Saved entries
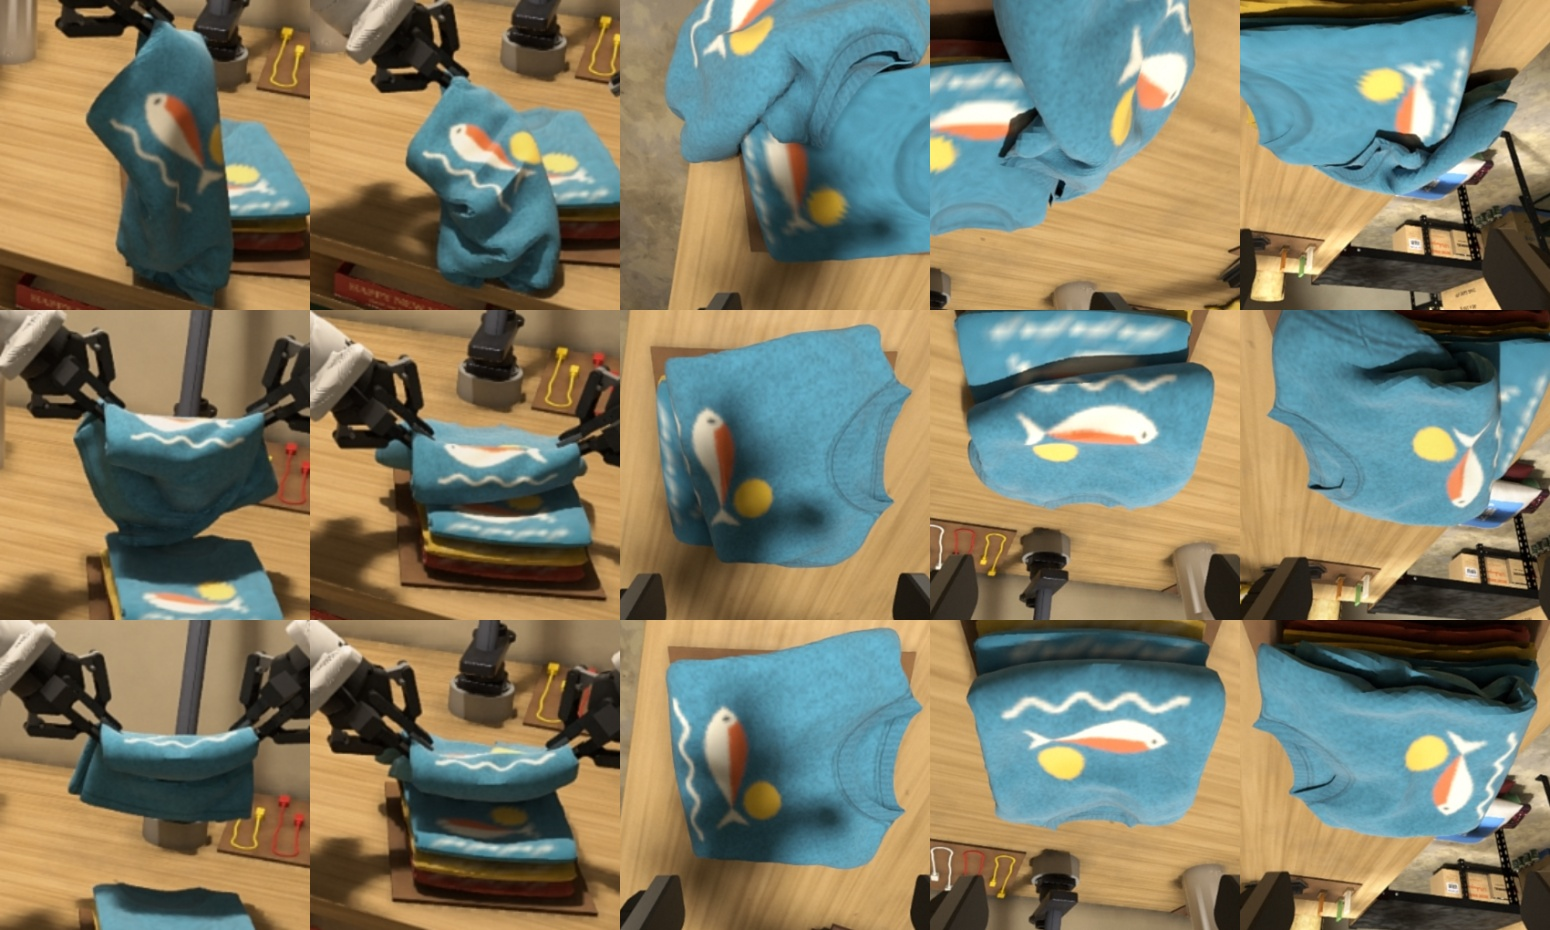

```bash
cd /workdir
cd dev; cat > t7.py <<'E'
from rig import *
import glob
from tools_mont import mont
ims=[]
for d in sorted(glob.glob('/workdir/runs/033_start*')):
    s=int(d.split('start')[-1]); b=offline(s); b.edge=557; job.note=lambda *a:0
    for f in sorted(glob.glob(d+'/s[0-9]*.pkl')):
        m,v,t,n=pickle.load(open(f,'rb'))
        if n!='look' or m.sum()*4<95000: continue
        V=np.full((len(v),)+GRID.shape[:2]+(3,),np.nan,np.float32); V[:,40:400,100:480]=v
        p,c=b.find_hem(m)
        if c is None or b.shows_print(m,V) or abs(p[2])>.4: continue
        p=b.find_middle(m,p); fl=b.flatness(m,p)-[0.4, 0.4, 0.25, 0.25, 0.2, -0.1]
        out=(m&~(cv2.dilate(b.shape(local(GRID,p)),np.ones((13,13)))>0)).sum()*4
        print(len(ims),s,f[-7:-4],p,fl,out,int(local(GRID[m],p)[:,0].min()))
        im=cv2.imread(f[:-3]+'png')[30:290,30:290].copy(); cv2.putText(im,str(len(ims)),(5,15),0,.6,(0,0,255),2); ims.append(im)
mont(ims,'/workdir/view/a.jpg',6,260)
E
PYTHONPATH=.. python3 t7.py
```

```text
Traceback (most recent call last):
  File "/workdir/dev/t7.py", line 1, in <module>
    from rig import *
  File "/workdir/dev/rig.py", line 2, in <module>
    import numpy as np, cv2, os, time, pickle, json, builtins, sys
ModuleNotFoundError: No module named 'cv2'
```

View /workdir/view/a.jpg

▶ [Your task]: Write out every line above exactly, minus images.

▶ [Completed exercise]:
```bash
cd /workdir
cd dev; cat > t7.py <<'E'
from rig import *
import glob
from tools_mont import mont
ims=[]
for d in sorted(glob.glob('/workdir/runs/033_start*')):
    s=int(d.split('start')[-1]); b=offline(s); b.edge=557; job.note=lambda *a:0
    for f in sorted(glob.glob(d+'/s[0-9]*.pkl')):
        m,v,t,n=pickle.load(open(f,'rb'))
        if n!='look' or m.sum()*4<95000: continue
        V=np.full((len(v),)+GRID.shape[:2]+(3,),np.nan,np.float32); V[:,40:400,100:480]=v
        p,c=b.find_hem(m)
        if c is None or b.shows_print(m,V) or abs(p[2])>.4: continue
        p=b.find_middle(m,p); fl=b.flatness(m,p)-[0.4, 0.4, 0.25, 0.25, 0.2, -0.1]
        out=(m&~(cv2.dilate(b.shape(local(GRID,p)),np.ones((13,13)))>0)).sum()*4
        print(len(ims),s,f[-7:-4],p,fl,out,int(local(GRID[m],p)[:,0].min()))
        im=cv2.imread(f[:-3]+'png')[30:290,30:290].copy(); cv2.putText(im,str(len(ims)),(5,15),0,.6,(0,0,255),2); ims.append(im)
mont(ims,'/workdir/view/a.jpg',6,260)
E
PYTHONPATH=.. python3 t7.py
```

```text
Traceback (most recent call last):
  File "/workdir/dev/t7.py", line 1, in <module>
    from rig import *
  File "/workdir/dev/rig.py", line 2, in <module>
    import numpy as np, cv2, os, time, pickle, json, builtins, sys
ModuleNotFoundError: No module named 'cv2'
```

View /workdir/view/a.jpg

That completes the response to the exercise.